Jeff Fohl is part of the board of Intersection of the Arts. I was gladly surprised when he told me that he wanted to come and visit me in El Salvador. He is a great photographer and video artist and both activities he performed while he was here. Beyond the artistic work that he developed, I think that what it was really important for him was to be here. The impact was to be immersed in the community, to walk about, to listen, to look, to be, to allow himself to be transformed by the experience.

Jeff went back to the US and within days he communicate with a friend of his Michael Barger, whom I do not know personally but with whom I am building a dear friendship through emails, and both of them have undertaken a militancy in the task of getting funding for our Art School and Open Studio of Perquin for next year. From San Francisco, Jeff and Michael are moving all strings possible in order to get us funding for 2006.

The Potrero Nuevo Fund, and the dear solidarity of Bill Laven and Christine Pielenz have confirmed to us a grant for 2006 that will allow the Art School to take the first step into next year!

Incredibly, precipitated, this is the month #10 in this paradigmatic 2005. It is incredible to talk about ending projects instead of starting them.

*Mural at the School of Music Paco Cutumay in the community Segundo Montes.

*Mural in Torola

*Mural in San Julian, Sonsonate

*Mosaics in the municipal park of Perquin

*Last touches on the mural at the Library of the children’s center

*Last works in our painting and drawing workshops. Organizing of the last exhibition of the participant’s works

*Follow up and conclusion of the printmaking project of Memoria Histórica/ Historic Memory with youth from the Northern Region of *Support and strengthen of children’s workshops under the leadership of Rosa del Carmen Argueta, Rigo Rodriguez and Claudia Verenice Flores.
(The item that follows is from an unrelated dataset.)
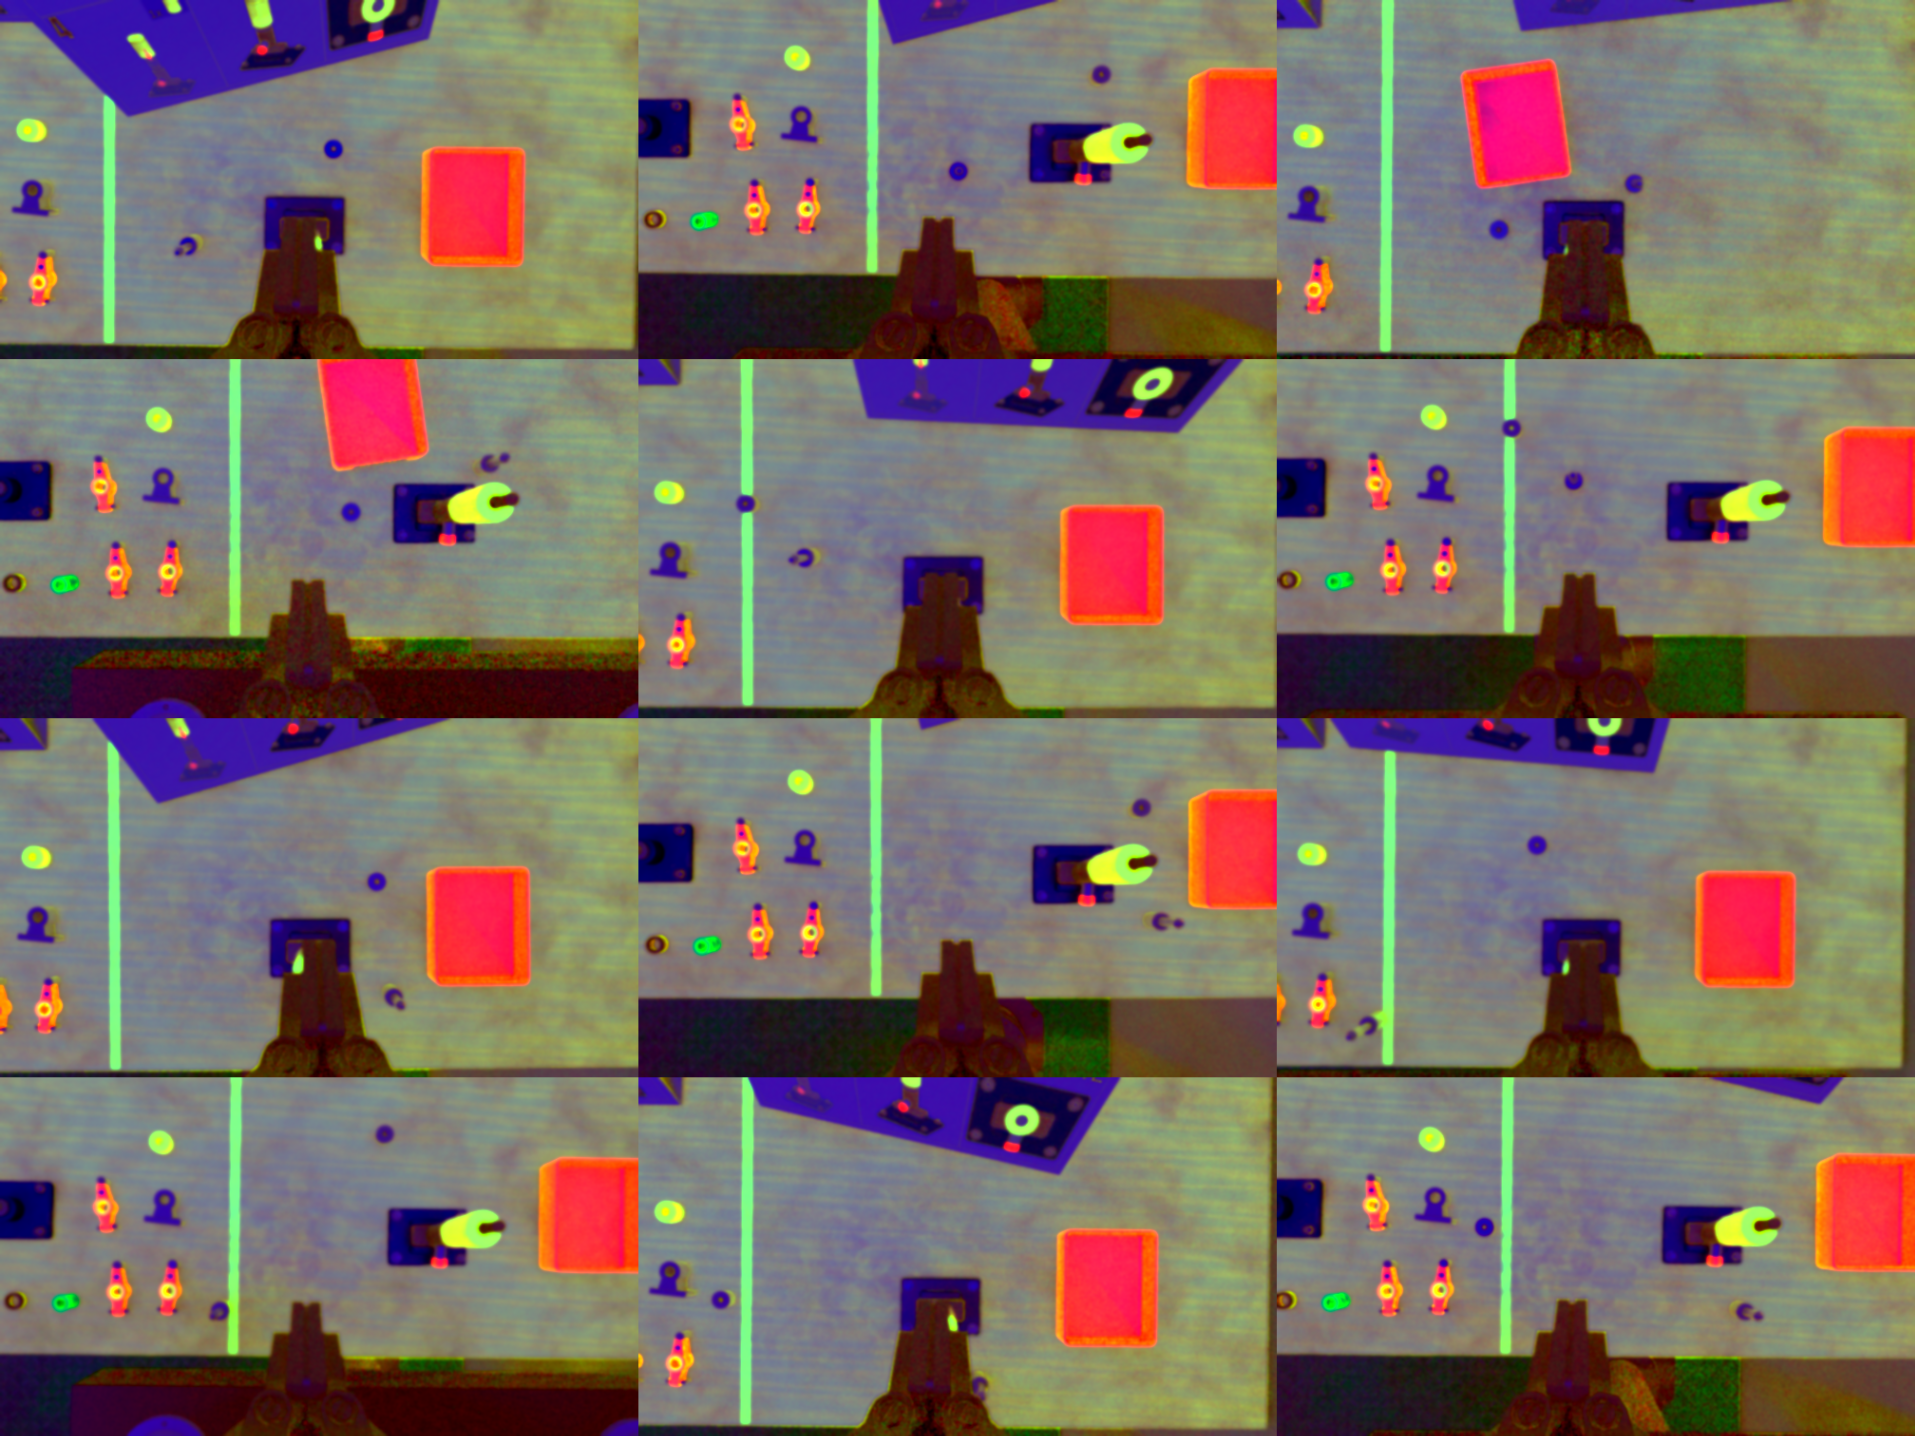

It is a HUGE SUCCESS to have been able to create these three paid positions in our Art School. This has been possible thanks to the generous contribution of Doña Carmen Broz who gave us the funding to create and allocate funds into these three paid positions which will continue to exist through out next year.

I am transiting October, with a lot of work, a lot of love, anticipating the nostalgia I will feel at the time of departure from Perquin when I will return to Argentina and the US.

I am tenderly convinced that I will return next year as a predicament with multiple projects to be developed, with laughter and presages.

We will continue to pile up bricks in a school as Che wanted and we are tender, despite every thing.